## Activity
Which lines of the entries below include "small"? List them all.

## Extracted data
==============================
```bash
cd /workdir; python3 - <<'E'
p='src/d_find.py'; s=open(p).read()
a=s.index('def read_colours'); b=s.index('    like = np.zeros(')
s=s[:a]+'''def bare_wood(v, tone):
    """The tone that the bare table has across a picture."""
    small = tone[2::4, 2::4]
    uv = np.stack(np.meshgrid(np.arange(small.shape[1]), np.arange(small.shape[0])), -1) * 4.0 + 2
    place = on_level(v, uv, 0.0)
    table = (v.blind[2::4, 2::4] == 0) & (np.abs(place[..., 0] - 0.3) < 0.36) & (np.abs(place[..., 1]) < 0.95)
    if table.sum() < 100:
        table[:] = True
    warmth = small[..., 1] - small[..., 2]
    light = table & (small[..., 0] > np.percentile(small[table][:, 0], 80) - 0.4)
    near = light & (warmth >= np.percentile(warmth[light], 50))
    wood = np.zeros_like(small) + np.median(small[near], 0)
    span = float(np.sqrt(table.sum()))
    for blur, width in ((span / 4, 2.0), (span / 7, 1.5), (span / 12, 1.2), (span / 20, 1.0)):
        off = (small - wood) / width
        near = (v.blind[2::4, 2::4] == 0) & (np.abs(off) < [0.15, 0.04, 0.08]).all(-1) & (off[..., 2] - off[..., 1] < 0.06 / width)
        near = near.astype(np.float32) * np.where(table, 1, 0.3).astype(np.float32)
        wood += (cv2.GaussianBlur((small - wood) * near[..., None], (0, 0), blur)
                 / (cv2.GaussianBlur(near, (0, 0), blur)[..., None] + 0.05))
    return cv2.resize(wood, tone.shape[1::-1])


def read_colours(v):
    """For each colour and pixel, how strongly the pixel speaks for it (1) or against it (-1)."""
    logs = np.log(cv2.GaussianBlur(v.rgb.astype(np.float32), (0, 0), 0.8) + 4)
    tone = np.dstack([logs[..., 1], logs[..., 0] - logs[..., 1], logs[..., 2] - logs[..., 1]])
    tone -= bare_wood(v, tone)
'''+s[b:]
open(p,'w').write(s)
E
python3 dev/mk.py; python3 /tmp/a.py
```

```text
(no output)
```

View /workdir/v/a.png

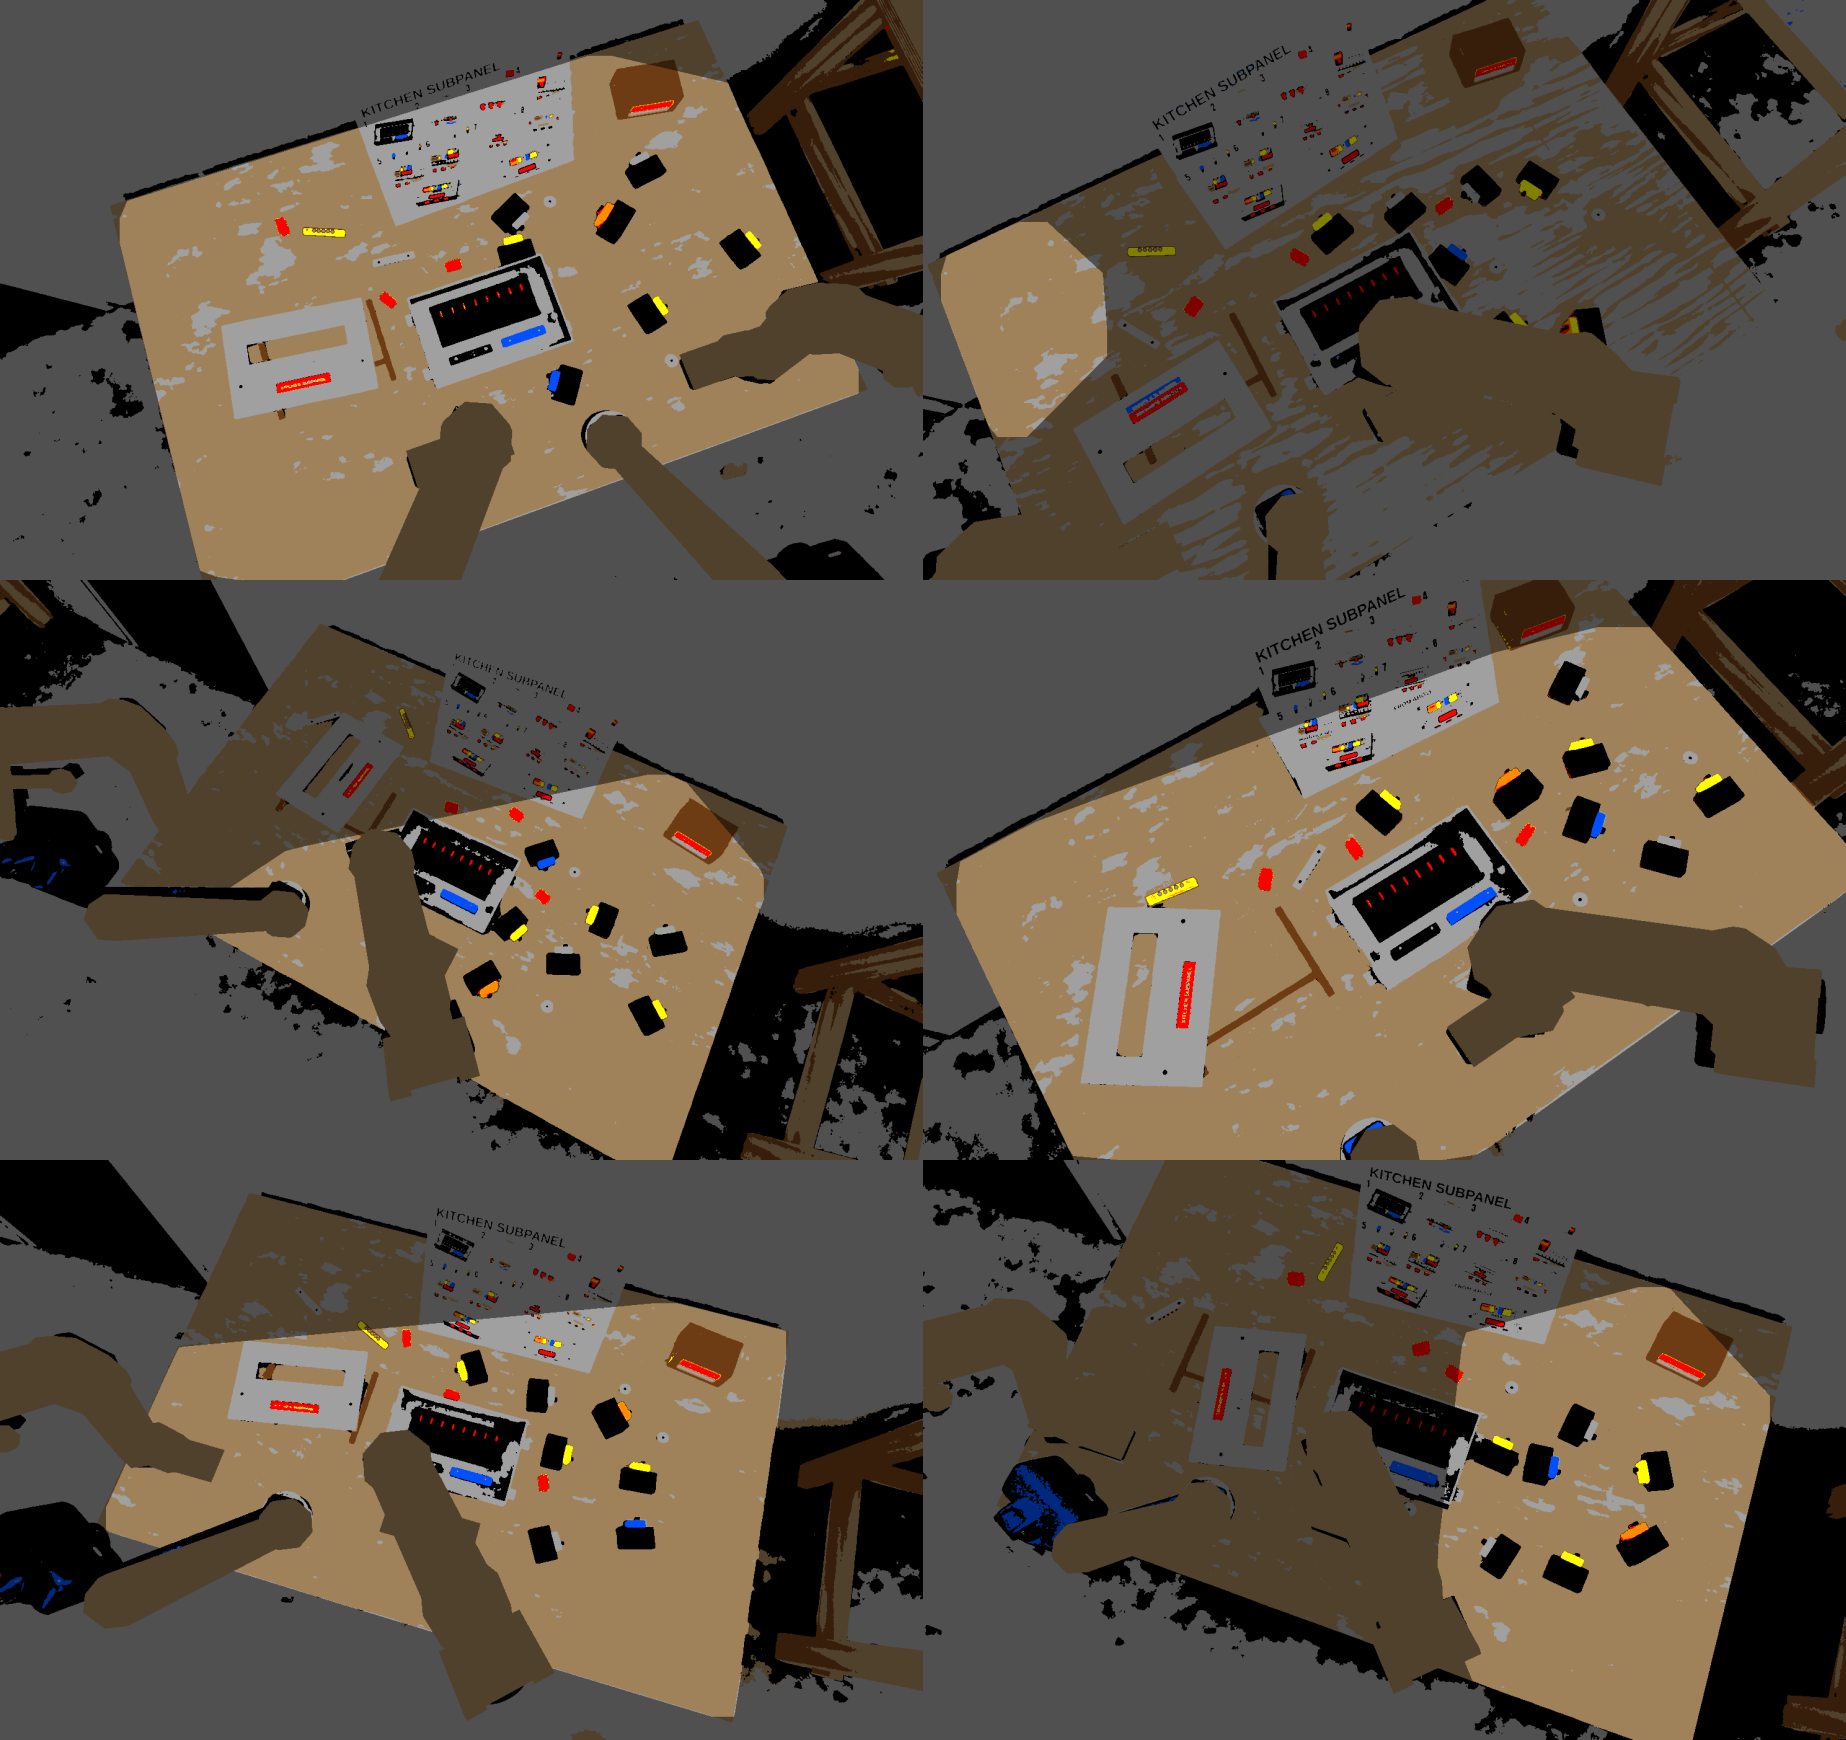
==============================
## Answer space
    small = tone[2::4, 2::4]
    uv = np.stack(np.meshgrid(np.arange(small.shape[1]), np.arange(small.shape[0])), -1) * 4.0 + 2
    warmth = small[..., 1] - small[..., 2]
    light = table & (small[..., 0] > np.percentile(small[table][:, 0], 80) - 0.4)
    wood = np.zeros_like(small) + np.median(small[near], 0)
        off = (small - wood) / width
        wood += (cv2.GaussianBlur((small - wood) * near[..., None], (0, 0), blur)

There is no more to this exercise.